The methodology of this paper is to achieve this by developing further
mathematical insight into the nature of proof to show that no effectively
computable process can match it.
In proofs we encounter axioms and rules. Traditionally, the axioms were regarded as
primitive propositions apprehended by “the mind” by means of “intuition”. Such a philosophy of mathematics does not
cohere with Strong AI, which is consistent with a view of mathematics known as formalism. Formalism maintains that axioms may be
mechanically formed in a language whose syntax can be recursively
enumerated as a list; the rules are transformations of expressions of
the formal language into other expressions.
It is assumed that the operations of all rules and axioms thus given can
be physically simulated in a machine.
According to
formalism the central concept in mathematics is that of a formal system. Such a system is defined by a set of conventions
... we start with a list of elementary propositions, called axioms,
which are true by definition, and then give rules of procedure by means
of which further elementary theorems are derived. The proof of an elementary proposition then
consists simply in showing that it satisfies the recursive definition of
elementary theorem. (Curry [1954], p. 203)
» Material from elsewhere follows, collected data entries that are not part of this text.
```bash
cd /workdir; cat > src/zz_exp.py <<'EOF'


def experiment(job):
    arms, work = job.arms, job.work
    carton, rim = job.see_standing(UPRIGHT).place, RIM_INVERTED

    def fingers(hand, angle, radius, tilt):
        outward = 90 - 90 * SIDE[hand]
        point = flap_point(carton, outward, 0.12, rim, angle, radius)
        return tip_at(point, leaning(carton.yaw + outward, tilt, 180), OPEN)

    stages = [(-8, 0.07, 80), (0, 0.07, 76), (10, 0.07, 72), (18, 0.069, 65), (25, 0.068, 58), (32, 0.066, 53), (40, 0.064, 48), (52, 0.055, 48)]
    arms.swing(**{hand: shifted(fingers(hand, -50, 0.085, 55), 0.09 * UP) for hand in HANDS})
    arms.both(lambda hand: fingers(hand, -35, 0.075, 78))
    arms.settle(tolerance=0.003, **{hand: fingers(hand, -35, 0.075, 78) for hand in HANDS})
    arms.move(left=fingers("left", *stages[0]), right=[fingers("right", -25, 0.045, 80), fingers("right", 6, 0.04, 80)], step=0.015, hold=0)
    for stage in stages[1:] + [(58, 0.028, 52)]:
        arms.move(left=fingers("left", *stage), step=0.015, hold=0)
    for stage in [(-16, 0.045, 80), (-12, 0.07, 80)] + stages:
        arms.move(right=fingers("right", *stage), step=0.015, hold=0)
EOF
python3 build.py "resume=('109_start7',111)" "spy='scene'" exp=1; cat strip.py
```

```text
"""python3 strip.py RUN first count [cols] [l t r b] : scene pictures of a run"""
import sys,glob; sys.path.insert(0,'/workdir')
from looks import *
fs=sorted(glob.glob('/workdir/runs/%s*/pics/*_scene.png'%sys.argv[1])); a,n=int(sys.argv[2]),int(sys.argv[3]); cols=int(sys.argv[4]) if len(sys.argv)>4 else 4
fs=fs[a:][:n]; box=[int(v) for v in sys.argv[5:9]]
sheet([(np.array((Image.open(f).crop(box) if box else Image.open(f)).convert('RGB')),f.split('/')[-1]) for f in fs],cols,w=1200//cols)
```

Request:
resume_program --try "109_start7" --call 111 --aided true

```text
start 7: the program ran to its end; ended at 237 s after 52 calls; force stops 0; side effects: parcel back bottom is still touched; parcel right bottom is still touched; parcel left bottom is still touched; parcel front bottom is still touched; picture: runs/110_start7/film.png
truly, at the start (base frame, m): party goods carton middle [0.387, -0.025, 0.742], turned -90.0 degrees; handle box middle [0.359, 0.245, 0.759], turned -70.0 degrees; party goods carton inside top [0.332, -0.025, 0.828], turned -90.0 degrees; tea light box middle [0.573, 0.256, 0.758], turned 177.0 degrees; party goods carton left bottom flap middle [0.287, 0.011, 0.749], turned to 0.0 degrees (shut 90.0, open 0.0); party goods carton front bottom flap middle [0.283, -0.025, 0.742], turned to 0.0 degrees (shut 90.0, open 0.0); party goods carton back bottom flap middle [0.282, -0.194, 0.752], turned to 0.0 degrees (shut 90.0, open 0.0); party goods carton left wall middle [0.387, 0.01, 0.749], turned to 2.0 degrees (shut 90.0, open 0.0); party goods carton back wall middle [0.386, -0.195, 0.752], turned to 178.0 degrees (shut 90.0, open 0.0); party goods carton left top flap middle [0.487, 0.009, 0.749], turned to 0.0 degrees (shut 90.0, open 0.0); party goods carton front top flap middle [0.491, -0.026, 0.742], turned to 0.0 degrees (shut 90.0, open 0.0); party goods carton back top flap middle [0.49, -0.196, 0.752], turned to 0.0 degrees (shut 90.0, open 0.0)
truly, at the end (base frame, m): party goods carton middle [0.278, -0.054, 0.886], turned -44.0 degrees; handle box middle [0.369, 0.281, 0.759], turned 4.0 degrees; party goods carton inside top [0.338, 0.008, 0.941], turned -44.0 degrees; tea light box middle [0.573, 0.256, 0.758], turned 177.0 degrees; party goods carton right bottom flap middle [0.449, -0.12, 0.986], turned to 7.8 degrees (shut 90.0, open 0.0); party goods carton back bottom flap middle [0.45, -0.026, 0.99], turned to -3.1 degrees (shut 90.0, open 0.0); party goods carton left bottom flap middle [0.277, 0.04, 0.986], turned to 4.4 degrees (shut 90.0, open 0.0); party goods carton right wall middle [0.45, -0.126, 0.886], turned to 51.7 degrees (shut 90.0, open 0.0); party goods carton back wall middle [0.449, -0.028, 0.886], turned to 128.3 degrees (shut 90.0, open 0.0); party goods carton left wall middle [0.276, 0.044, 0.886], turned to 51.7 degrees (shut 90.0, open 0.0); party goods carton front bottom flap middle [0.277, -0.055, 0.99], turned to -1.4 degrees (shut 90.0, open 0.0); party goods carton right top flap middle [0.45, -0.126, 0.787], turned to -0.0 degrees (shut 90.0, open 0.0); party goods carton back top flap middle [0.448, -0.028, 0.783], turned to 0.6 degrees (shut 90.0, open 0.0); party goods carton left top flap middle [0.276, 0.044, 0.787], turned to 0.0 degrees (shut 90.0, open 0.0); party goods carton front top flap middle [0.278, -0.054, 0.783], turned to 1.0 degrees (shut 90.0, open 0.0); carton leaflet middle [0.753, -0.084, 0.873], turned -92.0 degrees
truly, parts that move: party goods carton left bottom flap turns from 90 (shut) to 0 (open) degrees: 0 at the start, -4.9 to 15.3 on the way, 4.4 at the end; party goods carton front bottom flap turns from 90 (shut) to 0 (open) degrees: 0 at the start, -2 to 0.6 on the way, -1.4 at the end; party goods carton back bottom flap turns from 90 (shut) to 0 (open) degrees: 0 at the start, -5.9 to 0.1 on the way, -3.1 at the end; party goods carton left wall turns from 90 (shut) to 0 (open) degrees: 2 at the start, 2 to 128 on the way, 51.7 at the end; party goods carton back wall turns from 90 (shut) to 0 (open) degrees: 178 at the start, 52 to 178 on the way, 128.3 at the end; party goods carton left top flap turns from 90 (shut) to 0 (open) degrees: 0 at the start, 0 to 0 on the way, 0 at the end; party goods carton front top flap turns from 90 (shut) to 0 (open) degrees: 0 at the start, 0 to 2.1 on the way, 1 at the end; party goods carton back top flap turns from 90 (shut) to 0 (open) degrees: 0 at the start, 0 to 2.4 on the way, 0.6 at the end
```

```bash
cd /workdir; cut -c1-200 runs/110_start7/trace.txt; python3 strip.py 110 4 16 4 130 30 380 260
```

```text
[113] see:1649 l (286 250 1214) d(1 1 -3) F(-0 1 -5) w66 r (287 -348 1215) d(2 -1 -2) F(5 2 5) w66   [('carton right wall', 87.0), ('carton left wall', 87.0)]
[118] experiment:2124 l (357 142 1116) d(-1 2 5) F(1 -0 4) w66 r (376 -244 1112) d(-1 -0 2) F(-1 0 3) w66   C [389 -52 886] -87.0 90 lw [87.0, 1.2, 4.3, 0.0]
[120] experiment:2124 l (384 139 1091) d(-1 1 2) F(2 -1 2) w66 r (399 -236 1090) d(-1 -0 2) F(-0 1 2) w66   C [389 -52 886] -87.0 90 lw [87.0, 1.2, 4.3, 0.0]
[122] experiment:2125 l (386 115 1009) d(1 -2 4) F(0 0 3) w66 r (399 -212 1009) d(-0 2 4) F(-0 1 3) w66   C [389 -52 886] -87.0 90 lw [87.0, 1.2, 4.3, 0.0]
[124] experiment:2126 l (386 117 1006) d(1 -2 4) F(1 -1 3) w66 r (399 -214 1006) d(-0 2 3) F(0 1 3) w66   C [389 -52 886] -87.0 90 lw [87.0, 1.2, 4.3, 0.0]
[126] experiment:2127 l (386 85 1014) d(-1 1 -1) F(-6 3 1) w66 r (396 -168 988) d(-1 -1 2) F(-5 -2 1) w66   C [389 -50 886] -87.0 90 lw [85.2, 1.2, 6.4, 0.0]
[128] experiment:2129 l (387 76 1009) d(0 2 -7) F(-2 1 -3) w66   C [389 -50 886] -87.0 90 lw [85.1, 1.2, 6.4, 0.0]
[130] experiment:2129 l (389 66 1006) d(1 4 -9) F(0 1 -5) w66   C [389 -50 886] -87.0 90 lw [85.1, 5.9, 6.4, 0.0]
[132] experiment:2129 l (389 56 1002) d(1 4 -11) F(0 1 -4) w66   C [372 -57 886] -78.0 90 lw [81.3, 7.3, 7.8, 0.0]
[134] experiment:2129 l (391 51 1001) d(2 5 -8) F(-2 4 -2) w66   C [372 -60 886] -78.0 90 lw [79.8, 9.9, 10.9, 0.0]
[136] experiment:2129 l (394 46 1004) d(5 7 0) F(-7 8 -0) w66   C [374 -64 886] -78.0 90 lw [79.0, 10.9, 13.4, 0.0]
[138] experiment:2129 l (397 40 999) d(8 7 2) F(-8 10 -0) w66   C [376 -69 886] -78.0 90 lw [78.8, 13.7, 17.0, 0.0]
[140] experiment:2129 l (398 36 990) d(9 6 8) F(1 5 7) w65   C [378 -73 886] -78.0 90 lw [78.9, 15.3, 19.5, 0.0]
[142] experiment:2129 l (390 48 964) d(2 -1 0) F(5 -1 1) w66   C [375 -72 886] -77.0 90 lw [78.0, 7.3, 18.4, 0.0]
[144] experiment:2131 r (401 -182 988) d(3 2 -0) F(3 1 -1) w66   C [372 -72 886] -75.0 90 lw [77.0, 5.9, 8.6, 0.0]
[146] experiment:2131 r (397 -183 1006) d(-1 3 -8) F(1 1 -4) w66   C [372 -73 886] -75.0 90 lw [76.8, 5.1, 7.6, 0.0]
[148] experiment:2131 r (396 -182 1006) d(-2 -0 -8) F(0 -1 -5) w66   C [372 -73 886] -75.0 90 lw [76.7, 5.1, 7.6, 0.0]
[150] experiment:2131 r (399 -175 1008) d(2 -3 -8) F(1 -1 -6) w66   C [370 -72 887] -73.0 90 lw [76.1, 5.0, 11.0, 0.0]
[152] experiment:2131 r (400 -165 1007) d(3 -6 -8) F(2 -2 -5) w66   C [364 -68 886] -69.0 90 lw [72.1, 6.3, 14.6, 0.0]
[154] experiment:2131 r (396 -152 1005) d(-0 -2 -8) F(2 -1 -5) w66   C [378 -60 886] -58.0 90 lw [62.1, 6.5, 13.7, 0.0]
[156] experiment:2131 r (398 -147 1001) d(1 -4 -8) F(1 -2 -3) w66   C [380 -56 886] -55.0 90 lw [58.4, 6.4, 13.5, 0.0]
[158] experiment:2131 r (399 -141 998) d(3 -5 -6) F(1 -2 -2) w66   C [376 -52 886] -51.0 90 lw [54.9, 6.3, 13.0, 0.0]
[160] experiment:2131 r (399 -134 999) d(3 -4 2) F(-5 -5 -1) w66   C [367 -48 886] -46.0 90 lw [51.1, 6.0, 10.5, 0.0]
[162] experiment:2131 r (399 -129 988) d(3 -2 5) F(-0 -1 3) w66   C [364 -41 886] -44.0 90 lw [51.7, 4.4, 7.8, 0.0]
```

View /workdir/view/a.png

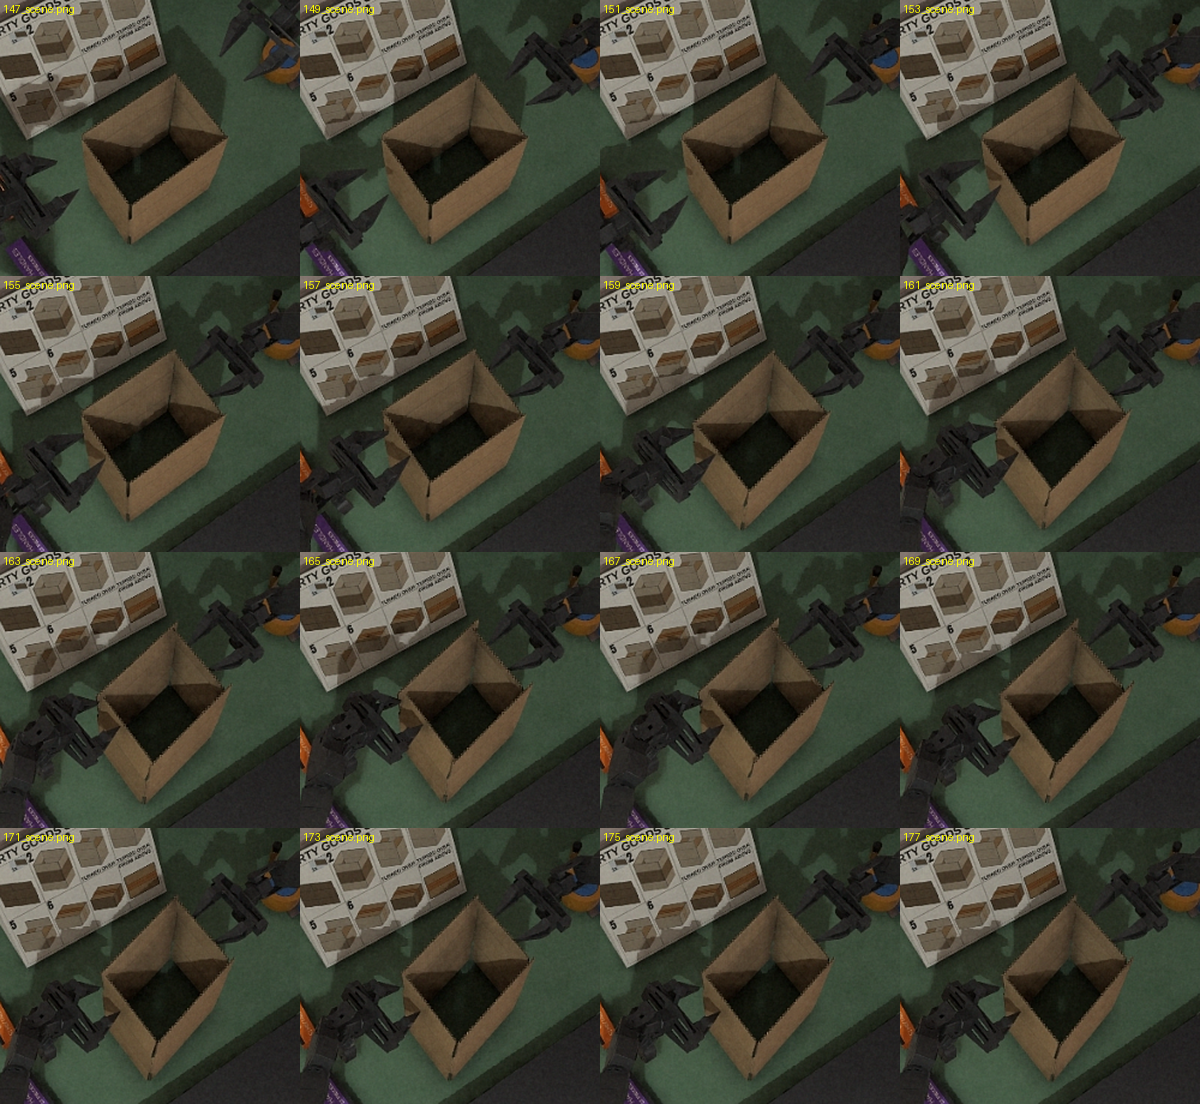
I shall take this quotation as a definition of formalism. Sometimes with formalist theories reference is made to semantics and in particular to model theory. Yet here there is no primitive notion deployed of meaning, intension or concept. The relation explored in effective formal semantics between a language and its model is conceived as another effective relation between one structure and another. In the formalist conception of semantics we don’t break out of the formalism into anything other than more formalism. In the mathematics of formal systems there is only syntax: semantics is given by syntax. Curry, a nominalist, regards interpretation of the language of mathematics as irrelevant: “Why not abolish the object language altogether and understand that the tokens are objects which we can take as symbols if we want to?” (Curry [1954], p. 204) Such nominalism is an essential aspect of formalism and proponents of strong AI must adopt it.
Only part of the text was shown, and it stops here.